From my POV, it's much easier for society to recover from me being wrong than the other way around.

CarloSW2

omgwtfbyobbq 09-04-2007 08:06 PM

Whooo boy.
https://bioage.typepad.com/photos/unc...4_augtrend.jpg
That much fresh water is really gonna screw with thermohaline circulation. Warmer warms and cooler cools baby.
Quote:

Originally Posted by Wikipedia paraphrasing Schiermeier
Modelling suggests that increase of fresh water flows large enough to shut down the thermohaline circulation would be an order of magnitude greater than currently estimated to be occurring, and such increases are unlikely to become critical within the next hundred years; this is hard to reconcile with the Bryden measurements.

If this trend continues over the next decade or so, could there be an order of magnitude more fresh water dumped in than there has been circa 2005/2006?

skewbe 09-05-2007 04:15 AM

https://www.usatoday.com/weather/stor...x_N.htm?csp=34
"Tuesday was historic for two reasons: It was the first time on record that two Category 5 Atlantic hurricanes made landfall in the same year, with Felix coming two weeks after Hurricane Dean slammed into southern Mexico.

And Atlantic and Pacific hurricanes had never made landfall on the same date, according to records that began in 1949. However, at 5 a.m. on Aug. 24, 1992, Hurricane Andrew devastated southern Florida 23 hours after Lester hit Mexico's Baja California, the Hurricane Center said."

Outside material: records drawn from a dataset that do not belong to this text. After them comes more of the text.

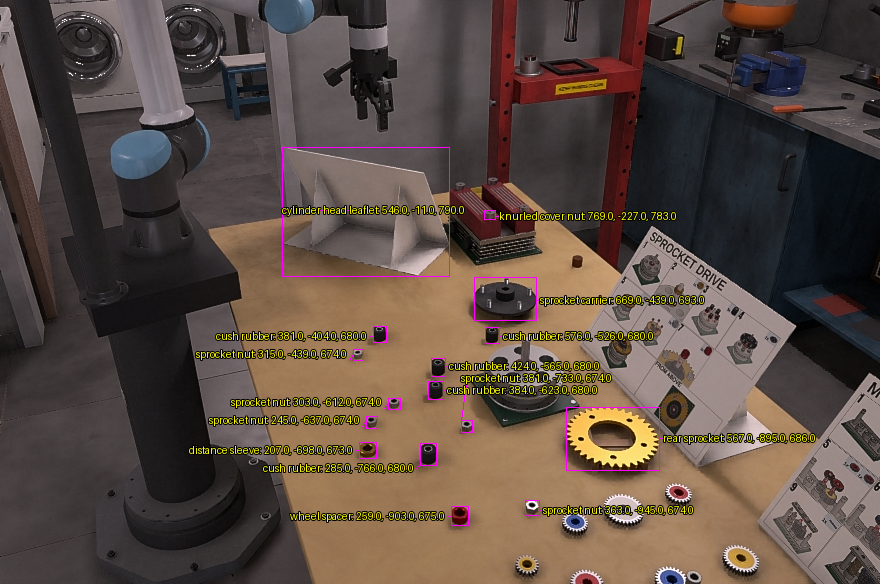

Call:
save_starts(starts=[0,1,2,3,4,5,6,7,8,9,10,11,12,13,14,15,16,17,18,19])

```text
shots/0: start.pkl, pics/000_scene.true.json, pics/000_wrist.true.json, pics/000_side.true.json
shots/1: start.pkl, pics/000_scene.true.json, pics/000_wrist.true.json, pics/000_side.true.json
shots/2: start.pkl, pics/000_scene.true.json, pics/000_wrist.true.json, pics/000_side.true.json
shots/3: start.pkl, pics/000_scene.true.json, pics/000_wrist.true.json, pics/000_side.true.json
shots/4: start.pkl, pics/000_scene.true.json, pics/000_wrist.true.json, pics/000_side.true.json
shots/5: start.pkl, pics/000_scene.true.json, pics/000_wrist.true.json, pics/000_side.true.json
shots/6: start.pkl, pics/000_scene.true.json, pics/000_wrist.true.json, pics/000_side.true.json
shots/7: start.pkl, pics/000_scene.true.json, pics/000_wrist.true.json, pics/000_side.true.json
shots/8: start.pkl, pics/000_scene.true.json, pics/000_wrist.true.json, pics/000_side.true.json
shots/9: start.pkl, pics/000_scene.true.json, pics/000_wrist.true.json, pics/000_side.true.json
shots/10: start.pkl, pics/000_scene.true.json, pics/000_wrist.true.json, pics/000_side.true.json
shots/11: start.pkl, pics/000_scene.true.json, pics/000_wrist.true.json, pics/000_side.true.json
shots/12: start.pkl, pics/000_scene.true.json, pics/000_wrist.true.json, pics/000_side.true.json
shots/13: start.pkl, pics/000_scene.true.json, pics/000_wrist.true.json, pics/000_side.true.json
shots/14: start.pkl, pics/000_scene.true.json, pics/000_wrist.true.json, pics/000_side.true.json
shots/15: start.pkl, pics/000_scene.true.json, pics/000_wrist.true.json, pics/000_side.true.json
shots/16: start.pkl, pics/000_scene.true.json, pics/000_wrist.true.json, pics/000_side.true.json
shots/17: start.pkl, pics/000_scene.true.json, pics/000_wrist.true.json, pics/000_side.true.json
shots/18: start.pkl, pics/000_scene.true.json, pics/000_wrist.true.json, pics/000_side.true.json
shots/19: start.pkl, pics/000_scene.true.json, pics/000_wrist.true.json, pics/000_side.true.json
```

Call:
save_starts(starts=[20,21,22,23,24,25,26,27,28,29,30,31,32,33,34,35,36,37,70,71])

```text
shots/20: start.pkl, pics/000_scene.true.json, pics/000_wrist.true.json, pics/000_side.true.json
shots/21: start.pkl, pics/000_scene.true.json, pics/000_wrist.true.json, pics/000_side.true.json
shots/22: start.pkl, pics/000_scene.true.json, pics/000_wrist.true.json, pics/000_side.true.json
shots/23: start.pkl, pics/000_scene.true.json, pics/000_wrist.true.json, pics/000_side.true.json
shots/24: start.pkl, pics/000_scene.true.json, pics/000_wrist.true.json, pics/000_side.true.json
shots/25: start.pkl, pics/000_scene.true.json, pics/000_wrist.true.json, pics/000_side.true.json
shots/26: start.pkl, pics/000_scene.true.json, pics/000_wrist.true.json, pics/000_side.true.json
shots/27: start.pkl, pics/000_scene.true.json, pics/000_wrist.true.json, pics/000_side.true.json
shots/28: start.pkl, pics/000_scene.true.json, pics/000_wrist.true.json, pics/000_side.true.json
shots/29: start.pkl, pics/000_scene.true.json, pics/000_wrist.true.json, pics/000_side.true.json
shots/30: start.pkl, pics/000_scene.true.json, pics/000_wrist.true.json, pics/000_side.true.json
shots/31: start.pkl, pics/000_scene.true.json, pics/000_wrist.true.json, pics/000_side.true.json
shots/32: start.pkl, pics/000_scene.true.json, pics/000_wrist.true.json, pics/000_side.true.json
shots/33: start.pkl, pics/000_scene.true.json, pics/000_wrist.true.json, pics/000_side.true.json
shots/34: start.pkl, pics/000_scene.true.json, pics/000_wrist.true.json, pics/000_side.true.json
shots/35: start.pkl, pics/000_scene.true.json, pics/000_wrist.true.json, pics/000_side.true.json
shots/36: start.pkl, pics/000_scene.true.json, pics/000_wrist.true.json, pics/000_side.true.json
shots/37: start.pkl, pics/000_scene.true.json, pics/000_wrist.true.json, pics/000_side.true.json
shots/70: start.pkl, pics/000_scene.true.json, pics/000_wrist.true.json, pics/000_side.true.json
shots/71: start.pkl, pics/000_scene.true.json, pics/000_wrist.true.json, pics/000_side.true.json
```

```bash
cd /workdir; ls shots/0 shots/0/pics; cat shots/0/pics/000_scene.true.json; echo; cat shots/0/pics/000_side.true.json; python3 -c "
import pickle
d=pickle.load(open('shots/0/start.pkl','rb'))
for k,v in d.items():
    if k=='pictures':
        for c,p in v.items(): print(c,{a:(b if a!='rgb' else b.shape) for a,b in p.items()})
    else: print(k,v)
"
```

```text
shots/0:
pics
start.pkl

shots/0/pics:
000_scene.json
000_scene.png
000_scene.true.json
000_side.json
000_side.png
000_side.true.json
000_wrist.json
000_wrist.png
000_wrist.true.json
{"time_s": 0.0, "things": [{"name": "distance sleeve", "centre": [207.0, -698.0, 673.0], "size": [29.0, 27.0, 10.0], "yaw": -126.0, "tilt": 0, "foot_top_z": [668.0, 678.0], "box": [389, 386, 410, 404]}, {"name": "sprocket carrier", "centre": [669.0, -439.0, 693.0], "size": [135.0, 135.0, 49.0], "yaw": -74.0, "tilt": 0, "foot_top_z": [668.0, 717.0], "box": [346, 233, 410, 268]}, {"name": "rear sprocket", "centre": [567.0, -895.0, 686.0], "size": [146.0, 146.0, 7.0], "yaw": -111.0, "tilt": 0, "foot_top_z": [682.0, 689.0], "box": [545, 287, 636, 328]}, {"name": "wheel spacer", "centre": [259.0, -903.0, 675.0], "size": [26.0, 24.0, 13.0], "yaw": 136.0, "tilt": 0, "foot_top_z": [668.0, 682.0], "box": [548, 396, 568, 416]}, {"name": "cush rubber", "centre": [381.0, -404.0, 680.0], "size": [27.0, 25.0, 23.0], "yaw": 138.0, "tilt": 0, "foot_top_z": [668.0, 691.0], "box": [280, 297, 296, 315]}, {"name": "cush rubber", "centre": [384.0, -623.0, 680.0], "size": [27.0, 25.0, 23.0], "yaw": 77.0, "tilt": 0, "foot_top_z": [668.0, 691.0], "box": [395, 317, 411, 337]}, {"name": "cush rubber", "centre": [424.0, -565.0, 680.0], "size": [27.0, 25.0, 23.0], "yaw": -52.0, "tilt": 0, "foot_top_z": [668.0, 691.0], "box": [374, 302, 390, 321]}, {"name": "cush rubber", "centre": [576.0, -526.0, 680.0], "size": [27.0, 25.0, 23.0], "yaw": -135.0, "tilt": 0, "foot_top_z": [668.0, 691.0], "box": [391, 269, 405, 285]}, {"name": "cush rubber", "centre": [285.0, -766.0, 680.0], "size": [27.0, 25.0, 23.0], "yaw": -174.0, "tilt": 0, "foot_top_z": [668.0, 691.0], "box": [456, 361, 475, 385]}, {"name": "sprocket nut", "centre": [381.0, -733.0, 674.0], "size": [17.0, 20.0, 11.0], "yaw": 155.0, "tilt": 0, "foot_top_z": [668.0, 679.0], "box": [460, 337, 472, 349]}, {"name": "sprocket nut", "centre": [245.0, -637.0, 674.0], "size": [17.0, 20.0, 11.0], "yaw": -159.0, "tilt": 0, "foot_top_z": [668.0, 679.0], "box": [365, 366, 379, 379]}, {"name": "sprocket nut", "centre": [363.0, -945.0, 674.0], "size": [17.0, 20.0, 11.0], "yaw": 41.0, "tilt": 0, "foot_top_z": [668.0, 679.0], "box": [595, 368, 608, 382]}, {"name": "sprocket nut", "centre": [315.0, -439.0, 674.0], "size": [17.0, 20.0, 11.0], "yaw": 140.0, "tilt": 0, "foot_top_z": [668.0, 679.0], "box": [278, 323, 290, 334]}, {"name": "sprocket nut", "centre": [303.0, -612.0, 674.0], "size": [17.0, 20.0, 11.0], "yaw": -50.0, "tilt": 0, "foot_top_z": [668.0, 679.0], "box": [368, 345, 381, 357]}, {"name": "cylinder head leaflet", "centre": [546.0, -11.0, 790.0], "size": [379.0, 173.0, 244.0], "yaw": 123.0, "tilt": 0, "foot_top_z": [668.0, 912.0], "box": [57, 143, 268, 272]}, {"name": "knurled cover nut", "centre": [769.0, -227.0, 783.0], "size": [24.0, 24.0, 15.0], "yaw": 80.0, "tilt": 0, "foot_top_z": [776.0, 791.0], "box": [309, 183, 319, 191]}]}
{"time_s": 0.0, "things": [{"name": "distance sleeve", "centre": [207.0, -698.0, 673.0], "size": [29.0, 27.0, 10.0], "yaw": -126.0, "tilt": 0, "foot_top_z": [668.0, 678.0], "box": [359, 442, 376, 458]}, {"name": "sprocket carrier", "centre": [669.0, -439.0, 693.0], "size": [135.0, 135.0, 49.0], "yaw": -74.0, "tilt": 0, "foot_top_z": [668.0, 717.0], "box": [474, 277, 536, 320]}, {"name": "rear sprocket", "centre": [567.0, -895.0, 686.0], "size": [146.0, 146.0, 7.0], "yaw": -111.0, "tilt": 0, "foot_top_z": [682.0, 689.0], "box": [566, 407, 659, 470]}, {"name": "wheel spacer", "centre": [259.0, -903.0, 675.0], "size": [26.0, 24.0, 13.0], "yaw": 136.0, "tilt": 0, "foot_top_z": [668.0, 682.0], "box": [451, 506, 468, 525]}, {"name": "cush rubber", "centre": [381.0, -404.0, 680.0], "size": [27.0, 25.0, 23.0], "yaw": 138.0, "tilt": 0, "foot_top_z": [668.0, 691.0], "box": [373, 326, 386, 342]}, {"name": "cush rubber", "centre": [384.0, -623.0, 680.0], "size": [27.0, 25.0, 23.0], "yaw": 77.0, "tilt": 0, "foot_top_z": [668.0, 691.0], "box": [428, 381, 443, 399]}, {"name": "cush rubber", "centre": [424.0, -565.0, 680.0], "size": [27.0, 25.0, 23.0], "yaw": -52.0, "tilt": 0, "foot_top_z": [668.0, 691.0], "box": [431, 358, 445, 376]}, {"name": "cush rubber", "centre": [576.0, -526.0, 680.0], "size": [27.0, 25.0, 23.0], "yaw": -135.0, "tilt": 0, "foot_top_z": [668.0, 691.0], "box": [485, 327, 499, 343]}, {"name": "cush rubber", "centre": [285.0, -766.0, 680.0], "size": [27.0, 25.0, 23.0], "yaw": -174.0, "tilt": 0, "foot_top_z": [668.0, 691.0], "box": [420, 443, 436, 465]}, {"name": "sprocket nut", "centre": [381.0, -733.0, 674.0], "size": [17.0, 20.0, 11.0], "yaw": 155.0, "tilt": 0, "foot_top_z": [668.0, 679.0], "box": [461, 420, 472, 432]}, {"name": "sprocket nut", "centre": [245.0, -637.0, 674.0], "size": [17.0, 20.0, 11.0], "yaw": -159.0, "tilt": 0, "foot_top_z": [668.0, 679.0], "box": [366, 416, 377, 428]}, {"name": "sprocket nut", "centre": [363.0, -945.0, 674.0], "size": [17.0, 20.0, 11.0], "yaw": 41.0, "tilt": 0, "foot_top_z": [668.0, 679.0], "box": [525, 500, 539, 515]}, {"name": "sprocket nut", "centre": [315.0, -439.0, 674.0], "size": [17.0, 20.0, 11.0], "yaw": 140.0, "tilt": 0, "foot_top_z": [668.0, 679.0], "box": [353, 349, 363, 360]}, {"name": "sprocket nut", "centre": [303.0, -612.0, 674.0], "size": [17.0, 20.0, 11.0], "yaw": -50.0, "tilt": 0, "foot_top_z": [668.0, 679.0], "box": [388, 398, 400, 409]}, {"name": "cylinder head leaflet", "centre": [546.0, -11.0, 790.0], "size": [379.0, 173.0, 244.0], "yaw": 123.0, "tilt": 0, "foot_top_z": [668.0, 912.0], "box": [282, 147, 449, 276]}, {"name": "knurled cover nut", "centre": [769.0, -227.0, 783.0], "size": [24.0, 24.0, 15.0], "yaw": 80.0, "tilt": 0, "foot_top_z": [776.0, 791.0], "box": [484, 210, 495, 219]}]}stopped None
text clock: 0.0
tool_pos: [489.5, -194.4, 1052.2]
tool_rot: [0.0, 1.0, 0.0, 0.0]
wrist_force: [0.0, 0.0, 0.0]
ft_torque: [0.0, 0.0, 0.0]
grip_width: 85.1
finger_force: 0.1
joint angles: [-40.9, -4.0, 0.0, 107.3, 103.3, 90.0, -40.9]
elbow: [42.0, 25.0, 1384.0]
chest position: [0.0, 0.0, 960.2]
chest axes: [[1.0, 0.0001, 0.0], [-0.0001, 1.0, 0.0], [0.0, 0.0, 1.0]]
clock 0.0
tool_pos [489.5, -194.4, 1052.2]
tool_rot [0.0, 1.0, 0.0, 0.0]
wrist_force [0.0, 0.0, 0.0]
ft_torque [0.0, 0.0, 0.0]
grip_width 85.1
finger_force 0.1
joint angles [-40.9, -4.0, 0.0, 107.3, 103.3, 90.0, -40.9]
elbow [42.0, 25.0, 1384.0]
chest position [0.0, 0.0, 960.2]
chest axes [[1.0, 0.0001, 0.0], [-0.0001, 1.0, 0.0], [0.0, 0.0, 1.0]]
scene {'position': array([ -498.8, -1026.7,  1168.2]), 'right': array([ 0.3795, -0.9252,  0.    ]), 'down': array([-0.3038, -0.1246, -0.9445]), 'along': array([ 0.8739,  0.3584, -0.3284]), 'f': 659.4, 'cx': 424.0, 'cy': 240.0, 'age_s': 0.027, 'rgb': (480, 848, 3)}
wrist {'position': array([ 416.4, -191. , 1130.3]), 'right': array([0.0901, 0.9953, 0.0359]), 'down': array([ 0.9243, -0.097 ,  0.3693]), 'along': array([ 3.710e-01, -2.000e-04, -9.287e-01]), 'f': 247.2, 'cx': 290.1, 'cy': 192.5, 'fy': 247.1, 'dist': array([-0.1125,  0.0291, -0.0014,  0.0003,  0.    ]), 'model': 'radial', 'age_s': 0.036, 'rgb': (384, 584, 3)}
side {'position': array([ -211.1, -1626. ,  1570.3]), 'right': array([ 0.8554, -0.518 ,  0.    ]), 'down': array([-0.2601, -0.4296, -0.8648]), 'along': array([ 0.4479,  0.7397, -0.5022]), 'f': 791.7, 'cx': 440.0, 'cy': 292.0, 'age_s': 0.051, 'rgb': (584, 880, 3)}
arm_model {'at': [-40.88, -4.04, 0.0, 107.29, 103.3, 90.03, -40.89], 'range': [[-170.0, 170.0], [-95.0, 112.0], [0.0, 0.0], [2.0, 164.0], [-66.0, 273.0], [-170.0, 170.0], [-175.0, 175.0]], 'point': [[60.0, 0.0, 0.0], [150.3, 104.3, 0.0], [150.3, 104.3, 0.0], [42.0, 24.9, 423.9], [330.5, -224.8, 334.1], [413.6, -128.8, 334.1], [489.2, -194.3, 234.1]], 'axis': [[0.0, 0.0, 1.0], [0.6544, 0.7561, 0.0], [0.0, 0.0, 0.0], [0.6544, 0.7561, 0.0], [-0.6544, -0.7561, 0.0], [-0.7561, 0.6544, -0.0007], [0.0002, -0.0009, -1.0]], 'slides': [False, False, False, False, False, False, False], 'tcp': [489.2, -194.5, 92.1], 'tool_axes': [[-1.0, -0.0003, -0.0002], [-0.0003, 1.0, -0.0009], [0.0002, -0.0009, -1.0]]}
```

And a reminder to folks who can only think in black and white (or right and left), GW's own EPA admitted that the majority of the climate change is induced by human activity. Some more info and tips on what you can do to help. https://www.epa.gov/climatechange/

psyshack 09-05-2007 04:37 AM

skewbe

No bodys ever said there isn't a problem in this thread,, or for that matter on this board. I think everybody for the most part is listening, looking into and thinking about it. Maybe not at your level of concern. But many see that as fear mongering.

jwxr7 09-05-2007 08:03 AM

Quote:

Originally Posted by omgwtfbyobbq (Post 70809)
Oh, well, from the be all and end all standpoint, of course man isn't solely responsible for GW. If the sun would just decrease the energy transmitted to us proportionally to the extra amount we're trapping, there would be no problem. Why don't you head over to the center of the solar system and have a talk with 'em? Or, if you wanna stay local, reduce the amount of water on the Earth. Just chuck it out of the atmosphere little by little. :D

Interesting that this came up...
Last night I saw a show on this subject. The sun's energy that reaches the ground is reducing according to a PBS show on global dimming. It said particulate pollutants have decreased the sun's radiation by up to 30% in some locations since the 1950s. Here's wikipedia's version https://en.wikipedia.org/wiki/Global_dimming
and some about it from PBS' site https://www.pbs.org/wgbh/nova/sun/
Apparently it is masking the full effects of GW.

omgwtfbyobbq 09-05-2007 08:42 AM

Yup. Even with global dimming our Carbon emissions have still managed to heat stuff up. I read some USAF (IIRC?) page on cloud seeding to reduce incoming radiation if climate change became too much of a threat. And there's no question that climate change will present a significant risk according to our own military given our energy needs.
Quote:

The Army's former chief of staff, Gen. Gordon R. Sullivan, who is one of the authors, noted he had been "a little bit of a skeptic" when the study group began meeting in September. But, after being briefed by top climate scientists and observing changes in his native New England, Sullivan said he was now convinced that global warming presents a grave challenge to the country's military preparedness.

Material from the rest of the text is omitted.